I just read a very interesting Op-Ed piece from Thomas Friedman. He quotes Harvard labor expert Lawrence Katz:

“If you think about the labor market today, the top half of the college market, those with the high-end analytical and problem-solving skills who can compete on the world market or game the financial system or deal with new government regulations, have done great. But the bottom half of the top, those engineers and programmers working on more routine tasks and not actively engaged in developing new ideas or recombining existing technologies or thinking about what new customers want, have done poorly. They’ve been much more exposed to global competitors that make them easily substitutable.”Those at the high end of the bottom half — high school grads in construction or manufacturing — have been clobbered by global competition and immigration, added Katz. “But those who have some interpersonal skills — the salesperson who can deal with customers face to face or the home contractor who can help you redesign your kitchen without going to an architect — have done well.”

The Mr. Friedman adds,

“So our schools have a doubly hard task now — not just improving reading, writing and arithmetic but entrepreneurship, innovation and creativity.”

Thoughts?

2 Comments leave one →
  1. October 23, 2009 7:19 pm

    Not wishing to echo my response to Mr. Wall’s blog, the question remains as how do we best prepare our students for an economy that will be greatly changed in 20 years or less?
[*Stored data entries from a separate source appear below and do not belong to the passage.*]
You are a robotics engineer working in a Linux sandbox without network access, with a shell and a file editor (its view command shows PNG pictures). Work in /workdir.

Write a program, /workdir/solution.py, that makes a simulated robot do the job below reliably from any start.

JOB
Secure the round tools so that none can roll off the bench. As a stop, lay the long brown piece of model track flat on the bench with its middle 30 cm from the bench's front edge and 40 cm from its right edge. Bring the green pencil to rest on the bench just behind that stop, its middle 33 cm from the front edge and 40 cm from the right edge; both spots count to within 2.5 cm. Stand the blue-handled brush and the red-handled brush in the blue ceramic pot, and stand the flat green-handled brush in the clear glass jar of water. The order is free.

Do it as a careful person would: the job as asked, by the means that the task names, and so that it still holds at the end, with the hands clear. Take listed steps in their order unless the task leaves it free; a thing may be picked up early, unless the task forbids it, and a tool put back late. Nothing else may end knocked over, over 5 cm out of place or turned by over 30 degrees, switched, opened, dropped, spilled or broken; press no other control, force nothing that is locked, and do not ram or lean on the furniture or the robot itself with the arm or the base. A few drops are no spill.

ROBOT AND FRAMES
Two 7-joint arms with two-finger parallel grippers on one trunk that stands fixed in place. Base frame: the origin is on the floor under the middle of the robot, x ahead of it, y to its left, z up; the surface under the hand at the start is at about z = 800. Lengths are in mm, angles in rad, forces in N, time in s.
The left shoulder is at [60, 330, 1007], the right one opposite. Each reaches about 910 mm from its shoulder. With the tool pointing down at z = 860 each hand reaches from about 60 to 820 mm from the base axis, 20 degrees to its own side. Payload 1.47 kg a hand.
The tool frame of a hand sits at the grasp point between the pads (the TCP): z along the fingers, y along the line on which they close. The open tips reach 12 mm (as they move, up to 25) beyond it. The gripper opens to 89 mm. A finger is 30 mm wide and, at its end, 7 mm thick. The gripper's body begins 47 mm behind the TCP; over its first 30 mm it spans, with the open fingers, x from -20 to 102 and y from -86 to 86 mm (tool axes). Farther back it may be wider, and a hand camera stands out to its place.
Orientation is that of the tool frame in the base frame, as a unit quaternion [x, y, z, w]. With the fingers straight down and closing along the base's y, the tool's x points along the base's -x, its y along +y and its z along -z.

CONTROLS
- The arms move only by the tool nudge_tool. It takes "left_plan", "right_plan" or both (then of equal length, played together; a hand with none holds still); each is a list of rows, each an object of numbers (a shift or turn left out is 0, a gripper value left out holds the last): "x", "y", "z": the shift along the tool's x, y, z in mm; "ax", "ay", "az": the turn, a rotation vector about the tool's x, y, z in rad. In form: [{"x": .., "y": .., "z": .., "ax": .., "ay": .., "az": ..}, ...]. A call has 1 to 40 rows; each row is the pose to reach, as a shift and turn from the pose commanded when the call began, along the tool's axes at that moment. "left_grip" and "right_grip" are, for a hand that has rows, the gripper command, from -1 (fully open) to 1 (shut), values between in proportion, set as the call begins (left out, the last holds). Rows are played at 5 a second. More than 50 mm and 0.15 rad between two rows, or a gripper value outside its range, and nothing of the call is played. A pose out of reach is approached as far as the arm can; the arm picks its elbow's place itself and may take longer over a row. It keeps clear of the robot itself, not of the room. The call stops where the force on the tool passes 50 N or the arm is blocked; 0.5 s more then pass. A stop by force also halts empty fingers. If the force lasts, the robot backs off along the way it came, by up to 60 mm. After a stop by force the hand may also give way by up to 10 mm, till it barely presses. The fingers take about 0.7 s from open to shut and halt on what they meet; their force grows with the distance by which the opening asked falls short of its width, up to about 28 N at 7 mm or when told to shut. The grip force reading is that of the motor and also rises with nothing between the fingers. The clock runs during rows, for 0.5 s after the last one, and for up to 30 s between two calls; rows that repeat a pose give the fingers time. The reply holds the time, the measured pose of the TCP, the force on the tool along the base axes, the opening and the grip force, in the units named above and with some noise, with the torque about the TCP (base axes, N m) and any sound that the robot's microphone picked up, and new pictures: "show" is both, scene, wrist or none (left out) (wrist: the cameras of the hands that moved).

The challenges that will be faced by the District’s strategic planning will be enormous. What restructuring will be necessary to equip our student to be major contributors in a global economy in which the major players are ever changing? Let us continue the tradition of being a District on the cutting edge and create a vision that will propel our students to greatness!

  2. Matt permalink
    October 27, 2009 11:21 pm

    The reality is, we don’t truthfully know what areas of the job market are going to be secure 5 or 10 years from now, when Saline Students will be entering careers. What was true a decade ago isn’t true now, and we can’t be certain what is true now will be true a decade from now.

    I do agree with Mr. Friedman, that for Americans to remain competitive, we must foster creativity as well as develop problem-solving skills beyond that of the basic curriculum.